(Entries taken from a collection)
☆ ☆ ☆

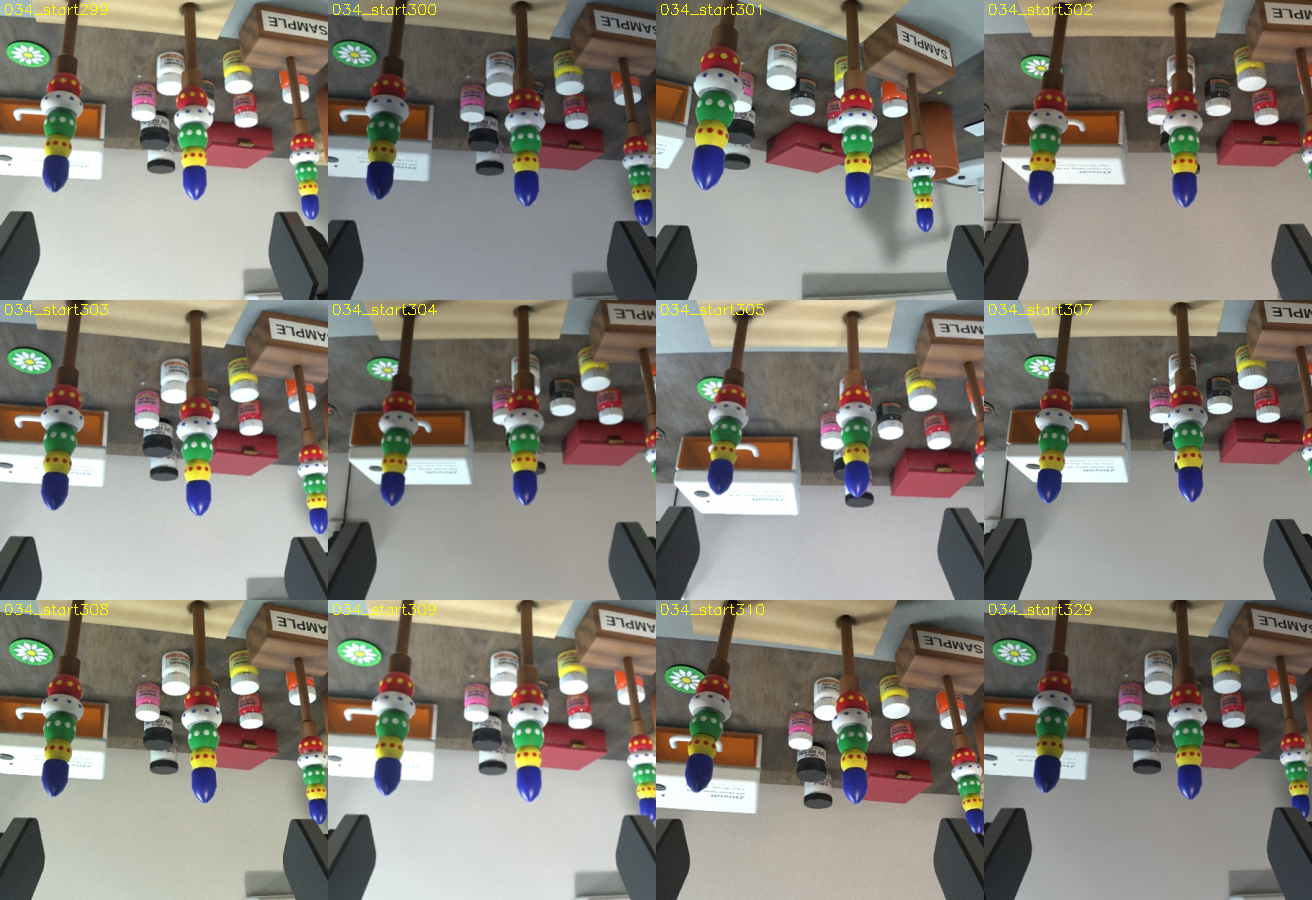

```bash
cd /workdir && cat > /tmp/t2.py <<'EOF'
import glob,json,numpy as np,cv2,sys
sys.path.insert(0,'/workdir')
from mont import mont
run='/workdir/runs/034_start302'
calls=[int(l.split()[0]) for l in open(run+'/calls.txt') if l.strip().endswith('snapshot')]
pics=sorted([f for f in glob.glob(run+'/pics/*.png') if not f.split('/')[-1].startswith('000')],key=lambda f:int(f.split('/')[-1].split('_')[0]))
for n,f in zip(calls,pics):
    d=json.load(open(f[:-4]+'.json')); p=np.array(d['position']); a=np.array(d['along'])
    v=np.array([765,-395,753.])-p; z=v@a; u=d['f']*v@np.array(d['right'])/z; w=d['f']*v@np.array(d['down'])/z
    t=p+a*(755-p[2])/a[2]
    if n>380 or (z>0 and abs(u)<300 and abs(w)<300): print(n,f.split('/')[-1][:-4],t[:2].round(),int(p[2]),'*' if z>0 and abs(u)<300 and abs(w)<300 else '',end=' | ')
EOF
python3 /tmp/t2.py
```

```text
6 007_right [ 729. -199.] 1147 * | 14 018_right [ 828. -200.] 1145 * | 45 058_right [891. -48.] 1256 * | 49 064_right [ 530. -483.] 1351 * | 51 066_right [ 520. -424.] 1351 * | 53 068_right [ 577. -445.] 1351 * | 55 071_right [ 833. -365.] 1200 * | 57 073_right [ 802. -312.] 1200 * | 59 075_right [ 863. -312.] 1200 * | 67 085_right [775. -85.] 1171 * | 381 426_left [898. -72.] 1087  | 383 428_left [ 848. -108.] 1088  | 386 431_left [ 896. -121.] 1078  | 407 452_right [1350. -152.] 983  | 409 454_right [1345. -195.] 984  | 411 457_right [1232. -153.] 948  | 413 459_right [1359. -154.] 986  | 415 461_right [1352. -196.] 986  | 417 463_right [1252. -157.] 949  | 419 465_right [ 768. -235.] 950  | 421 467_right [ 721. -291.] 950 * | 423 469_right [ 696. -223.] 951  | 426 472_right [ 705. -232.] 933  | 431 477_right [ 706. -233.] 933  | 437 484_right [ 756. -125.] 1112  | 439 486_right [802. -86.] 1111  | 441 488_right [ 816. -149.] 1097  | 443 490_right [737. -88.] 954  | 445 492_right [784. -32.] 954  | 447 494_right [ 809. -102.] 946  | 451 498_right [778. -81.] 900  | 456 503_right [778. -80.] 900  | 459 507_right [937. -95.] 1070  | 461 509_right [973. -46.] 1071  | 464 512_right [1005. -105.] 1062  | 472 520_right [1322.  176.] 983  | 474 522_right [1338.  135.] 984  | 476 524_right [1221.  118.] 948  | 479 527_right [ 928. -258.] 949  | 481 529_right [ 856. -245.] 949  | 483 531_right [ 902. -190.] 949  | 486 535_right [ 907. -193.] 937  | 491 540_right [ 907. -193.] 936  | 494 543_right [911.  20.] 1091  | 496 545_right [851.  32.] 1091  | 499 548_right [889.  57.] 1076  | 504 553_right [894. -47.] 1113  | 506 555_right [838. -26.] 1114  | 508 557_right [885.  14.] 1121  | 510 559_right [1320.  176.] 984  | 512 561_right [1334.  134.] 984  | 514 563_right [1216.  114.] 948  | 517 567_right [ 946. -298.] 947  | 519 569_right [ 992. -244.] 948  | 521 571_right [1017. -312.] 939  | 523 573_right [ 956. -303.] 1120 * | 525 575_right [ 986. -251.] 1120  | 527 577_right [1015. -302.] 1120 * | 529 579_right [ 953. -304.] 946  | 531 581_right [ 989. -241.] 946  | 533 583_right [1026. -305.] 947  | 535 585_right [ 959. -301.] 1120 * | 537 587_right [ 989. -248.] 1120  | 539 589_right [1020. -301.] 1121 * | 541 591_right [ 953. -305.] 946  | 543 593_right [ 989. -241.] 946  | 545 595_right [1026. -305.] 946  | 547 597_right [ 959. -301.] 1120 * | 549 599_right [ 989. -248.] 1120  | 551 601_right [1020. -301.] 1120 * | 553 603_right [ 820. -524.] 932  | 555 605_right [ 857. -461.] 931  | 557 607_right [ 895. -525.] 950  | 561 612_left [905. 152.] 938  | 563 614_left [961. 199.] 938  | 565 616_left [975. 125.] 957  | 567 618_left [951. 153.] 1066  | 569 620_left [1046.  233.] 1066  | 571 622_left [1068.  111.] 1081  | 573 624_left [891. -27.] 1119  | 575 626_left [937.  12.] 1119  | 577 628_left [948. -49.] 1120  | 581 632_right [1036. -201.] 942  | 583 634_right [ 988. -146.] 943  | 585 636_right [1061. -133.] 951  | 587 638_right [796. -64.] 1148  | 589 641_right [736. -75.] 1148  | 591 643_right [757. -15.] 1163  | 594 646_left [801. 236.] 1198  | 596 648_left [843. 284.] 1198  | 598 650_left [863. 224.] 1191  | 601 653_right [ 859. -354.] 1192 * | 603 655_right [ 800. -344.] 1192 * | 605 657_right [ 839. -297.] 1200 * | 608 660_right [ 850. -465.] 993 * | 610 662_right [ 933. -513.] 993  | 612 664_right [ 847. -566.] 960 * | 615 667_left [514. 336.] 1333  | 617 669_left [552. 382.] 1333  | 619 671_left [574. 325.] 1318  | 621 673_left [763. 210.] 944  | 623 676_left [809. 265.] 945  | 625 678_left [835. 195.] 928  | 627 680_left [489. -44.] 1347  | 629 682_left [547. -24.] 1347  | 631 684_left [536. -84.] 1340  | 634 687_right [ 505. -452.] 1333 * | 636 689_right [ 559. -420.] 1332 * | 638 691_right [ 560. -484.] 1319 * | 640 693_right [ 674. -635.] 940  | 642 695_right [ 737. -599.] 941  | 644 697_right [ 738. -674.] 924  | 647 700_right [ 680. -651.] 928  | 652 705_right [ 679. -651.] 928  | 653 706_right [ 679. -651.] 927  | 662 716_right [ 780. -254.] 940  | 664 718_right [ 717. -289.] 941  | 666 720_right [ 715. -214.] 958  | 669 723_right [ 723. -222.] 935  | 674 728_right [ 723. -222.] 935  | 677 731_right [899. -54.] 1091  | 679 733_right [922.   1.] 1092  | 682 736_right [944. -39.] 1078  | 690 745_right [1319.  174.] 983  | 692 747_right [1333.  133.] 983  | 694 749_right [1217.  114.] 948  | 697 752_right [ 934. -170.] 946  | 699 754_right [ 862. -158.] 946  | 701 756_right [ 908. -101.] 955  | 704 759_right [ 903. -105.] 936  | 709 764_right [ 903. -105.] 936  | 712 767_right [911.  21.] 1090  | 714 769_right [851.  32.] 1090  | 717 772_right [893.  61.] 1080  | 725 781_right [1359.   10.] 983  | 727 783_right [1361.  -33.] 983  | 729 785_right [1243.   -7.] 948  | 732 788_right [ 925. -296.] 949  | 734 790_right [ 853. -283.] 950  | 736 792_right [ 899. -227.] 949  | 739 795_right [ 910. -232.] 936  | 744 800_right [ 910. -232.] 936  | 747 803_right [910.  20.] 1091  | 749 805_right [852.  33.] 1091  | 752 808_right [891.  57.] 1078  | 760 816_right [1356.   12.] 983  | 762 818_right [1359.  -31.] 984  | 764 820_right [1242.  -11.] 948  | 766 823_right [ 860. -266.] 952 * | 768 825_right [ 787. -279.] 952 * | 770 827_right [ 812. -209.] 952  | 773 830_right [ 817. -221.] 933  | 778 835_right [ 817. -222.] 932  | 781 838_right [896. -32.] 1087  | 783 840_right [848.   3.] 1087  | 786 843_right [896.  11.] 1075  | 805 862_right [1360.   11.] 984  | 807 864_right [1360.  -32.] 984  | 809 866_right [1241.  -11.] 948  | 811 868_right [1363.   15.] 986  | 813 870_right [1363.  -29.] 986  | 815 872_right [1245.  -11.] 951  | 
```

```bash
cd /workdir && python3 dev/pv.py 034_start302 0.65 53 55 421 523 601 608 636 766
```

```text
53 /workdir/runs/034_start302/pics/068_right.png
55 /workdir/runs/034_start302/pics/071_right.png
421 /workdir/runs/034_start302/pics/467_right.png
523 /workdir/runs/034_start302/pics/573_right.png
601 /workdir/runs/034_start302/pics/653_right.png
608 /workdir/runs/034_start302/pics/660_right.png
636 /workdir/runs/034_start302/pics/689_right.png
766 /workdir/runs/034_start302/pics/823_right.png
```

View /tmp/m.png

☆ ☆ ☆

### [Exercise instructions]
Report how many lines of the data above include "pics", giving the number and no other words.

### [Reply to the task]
10